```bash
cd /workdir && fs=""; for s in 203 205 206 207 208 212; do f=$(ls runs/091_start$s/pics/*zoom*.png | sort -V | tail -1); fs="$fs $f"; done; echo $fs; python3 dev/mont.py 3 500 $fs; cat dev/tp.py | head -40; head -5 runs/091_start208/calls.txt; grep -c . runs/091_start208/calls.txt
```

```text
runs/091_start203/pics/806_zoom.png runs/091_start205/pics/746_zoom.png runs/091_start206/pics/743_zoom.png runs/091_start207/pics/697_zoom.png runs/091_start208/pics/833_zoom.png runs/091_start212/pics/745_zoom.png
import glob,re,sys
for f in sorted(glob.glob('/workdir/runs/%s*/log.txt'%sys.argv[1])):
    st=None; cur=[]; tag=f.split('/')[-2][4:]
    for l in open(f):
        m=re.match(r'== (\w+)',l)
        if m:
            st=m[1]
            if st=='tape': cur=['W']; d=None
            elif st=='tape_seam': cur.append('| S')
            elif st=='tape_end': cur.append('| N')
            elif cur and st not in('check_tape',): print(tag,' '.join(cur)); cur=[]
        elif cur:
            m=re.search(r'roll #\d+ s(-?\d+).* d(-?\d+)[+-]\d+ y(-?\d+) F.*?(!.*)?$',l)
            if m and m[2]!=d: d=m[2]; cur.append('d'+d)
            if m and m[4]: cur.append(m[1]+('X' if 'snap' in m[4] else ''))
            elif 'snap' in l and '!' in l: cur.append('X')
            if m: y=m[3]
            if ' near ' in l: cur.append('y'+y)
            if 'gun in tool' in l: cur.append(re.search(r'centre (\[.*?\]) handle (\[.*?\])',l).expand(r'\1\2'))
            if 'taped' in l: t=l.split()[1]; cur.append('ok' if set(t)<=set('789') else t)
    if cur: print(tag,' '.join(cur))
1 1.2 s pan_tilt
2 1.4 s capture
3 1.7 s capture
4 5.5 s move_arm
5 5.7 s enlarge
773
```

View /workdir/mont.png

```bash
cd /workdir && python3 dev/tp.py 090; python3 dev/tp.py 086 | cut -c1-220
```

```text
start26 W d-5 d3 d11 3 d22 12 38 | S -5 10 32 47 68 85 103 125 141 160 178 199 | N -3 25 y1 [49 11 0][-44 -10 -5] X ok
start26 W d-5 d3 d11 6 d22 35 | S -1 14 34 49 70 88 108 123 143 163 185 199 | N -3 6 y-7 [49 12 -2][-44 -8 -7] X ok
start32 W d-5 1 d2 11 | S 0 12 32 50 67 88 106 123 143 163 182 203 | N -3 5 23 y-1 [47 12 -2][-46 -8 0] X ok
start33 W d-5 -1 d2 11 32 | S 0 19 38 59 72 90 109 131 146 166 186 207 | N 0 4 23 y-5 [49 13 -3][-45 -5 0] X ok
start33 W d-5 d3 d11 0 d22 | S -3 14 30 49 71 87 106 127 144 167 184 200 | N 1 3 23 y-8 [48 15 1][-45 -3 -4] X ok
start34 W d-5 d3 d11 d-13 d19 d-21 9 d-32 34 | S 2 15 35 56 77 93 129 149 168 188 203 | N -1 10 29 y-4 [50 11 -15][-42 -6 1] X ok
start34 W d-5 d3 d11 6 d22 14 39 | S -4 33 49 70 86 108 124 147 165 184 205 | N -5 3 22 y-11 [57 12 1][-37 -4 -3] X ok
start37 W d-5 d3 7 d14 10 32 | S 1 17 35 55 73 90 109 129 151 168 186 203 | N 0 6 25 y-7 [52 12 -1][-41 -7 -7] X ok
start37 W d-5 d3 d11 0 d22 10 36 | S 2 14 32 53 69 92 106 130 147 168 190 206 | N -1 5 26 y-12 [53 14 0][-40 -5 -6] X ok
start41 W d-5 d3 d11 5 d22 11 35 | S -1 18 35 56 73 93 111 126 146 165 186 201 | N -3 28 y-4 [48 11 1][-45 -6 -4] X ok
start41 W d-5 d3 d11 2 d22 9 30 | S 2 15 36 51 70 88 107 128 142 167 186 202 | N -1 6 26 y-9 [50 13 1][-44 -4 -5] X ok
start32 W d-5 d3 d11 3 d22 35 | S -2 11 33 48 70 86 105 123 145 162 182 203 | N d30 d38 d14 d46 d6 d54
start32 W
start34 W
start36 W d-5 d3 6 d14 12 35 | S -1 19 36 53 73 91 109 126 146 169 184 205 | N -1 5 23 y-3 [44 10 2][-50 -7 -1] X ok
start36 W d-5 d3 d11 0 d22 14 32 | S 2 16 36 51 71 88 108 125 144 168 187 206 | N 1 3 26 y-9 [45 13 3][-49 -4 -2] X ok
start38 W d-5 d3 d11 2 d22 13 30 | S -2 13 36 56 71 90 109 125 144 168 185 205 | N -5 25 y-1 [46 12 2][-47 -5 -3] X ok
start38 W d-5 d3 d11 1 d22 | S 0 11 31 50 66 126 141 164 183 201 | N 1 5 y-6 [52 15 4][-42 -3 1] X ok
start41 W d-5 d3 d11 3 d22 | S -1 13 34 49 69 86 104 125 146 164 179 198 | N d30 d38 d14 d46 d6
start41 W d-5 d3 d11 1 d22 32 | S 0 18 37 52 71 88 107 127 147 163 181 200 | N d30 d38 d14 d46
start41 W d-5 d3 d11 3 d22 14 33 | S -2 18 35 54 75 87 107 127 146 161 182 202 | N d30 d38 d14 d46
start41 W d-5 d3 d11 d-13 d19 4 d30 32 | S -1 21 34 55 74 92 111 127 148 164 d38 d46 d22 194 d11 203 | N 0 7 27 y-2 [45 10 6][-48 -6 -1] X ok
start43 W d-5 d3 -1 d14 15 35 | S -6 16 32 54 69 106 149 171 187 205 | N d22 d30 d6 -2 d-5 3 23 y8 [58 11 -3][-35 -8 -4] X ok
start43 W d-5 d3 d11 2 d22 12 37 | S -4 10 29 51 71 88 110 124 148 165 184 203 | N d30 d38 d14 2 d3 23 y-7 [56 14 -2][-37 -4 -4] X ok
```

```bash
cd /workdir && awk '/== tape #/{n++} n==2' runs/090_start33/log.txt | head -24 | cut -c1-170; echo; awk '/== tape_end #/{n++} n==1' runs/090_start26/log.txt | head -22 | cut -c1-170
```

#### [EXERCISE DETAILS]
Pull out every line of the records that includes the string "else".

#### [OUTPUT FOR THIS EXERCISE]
            if m and m[4]: cur.append(m[1]+('X' if 'snap' in m[4] else ''))
            if 'taped' in l: t=l.split()[1]; cur.append('ok' if set(t)<=set('789') else t)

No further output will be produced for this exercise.